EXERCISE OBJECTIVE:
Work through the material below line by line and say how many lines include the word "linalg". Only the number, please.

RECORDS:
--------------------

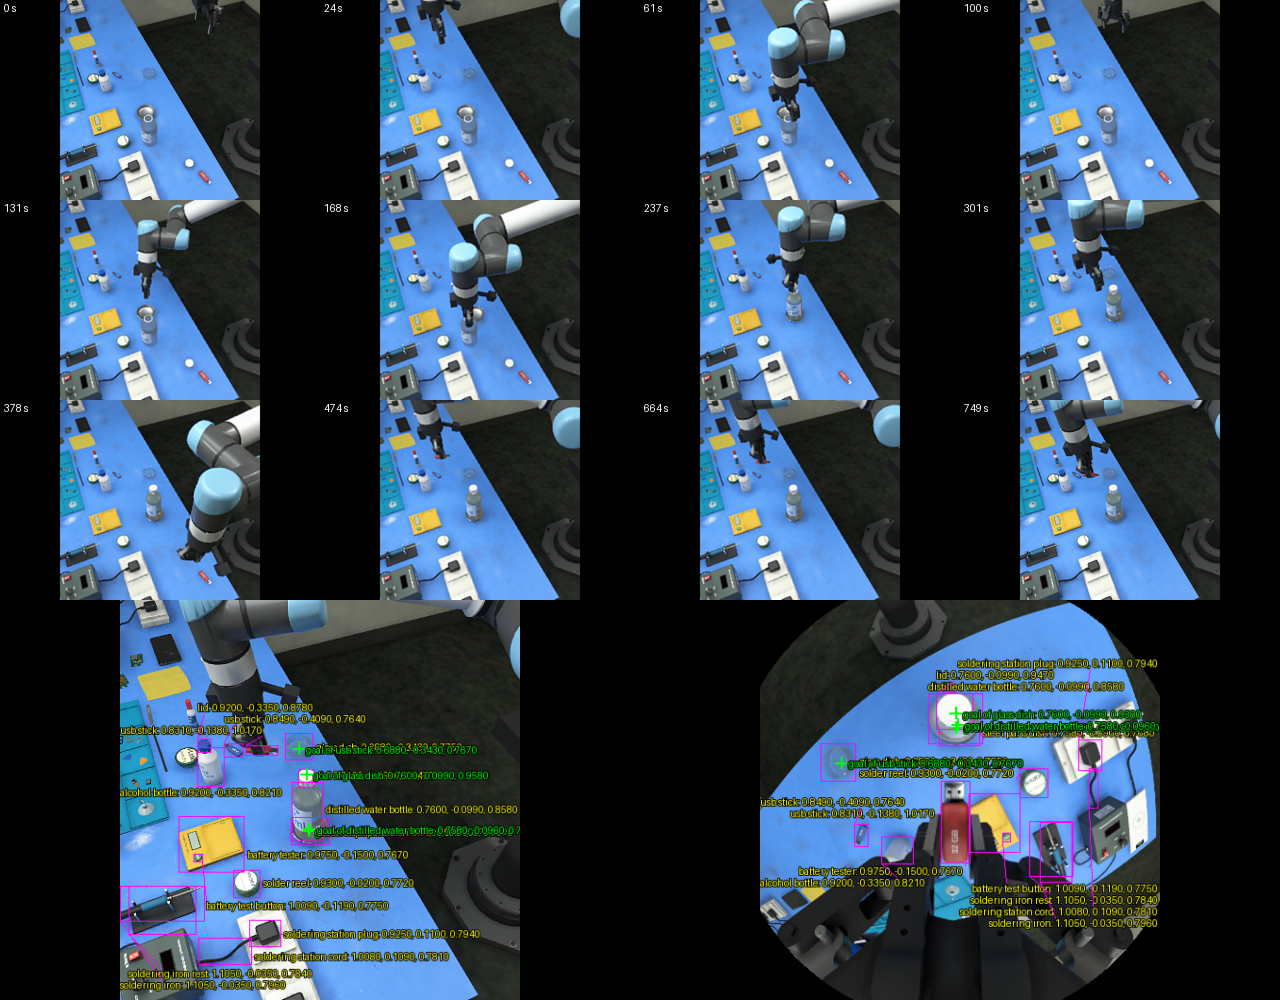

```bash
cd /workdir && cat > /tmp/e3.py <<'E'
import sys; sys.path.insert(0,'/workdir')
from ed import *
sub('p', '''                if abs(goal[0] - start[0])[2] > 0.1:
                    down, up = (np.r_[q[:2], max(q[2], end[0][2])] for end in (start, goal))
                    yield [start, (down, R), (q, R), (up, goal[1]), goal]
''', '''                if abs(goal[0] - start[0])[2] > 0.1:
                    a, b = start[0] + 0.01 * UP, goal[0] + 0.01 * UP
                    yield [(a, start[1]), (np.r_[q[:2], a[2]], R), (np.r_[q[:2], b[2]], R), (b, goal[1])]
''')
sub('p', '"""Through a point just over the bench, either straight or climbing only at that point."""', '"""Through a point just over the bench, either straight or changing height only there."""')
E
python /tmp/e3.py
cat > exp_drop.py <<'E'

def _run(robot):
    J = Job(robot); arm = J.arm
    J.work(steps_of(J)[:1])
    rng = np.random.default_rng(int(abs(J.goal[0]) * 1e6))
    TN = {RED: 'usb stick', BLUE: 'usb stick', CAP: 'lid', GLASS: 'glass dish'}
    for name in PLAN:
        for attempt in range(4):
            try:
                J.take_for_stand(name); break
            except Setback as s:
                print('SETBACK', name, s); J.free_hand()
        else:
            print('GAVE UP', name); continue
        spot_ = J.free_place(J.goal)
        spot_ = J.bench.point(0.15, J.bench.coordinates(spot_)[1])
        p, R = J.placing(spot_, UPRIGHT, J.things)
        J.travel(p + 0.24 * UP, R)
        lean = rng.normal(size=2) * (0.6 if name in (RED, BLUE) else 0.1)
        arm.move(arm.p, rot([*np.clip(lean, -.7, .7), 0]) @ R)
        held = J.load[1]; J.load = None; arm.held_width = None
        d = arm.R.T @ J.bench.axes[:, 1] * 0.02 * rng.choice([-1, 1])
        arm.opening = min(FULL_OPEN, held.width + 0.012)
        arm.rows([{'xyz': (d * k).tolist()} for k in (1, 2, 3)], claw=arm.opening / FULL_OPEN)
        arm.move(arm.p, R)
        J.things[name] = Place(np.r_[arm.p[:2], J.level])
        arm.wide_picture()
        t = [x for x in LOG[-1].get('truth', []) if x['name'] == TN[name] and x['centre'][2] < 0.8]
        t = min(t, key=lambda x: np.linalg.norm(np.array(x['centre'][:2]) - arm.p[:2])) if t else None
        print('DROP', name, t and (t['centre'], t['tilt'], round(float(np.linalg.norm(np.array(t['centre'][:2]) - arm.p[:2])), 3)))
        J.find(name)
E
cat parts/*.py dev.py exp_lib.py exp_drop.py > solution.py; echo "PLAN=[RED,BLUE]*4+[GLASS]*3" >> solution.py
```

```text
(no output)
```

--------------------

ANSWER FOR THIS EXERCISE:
2